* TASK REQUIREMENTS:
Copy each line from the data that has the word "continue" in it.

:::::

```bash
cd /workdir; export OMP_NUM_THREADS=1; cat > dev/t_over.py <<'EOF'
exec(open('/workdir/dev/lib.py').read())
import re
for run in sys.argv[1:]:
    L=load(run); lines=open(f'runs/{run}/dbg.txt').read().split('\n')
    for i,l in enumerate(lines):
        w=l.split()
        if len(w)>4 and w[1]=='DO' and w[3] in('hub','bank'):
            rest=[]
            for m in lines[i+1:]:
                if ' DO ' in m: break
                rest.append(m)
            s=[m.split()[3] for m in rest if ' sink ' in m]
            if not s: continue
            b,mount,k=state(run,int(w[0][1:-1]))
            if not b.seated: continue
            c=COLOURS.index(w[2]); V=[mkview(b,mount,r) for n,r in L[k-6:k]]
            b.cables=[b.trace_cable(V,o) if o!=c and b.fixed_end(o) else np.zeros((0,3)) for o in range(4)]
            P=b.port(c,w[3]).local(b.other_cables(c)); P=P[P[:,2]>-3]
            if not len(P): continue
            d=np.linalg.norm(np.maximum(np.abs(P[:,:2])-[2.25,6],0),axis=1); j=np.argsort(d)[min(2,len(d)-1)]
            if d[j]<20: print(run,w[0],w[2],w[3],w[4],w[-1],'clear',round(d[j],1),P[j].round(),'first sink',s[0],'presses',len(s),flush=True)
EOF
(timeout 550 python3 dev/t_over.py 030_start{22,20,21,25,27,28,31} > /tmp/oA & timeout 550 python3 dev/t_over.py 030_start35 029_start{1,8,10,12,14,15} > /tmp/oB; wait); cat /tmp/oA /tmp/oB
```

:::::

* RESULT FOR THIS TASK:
            if not s: continue
            if not b.seated: continue
            if not len(P): continue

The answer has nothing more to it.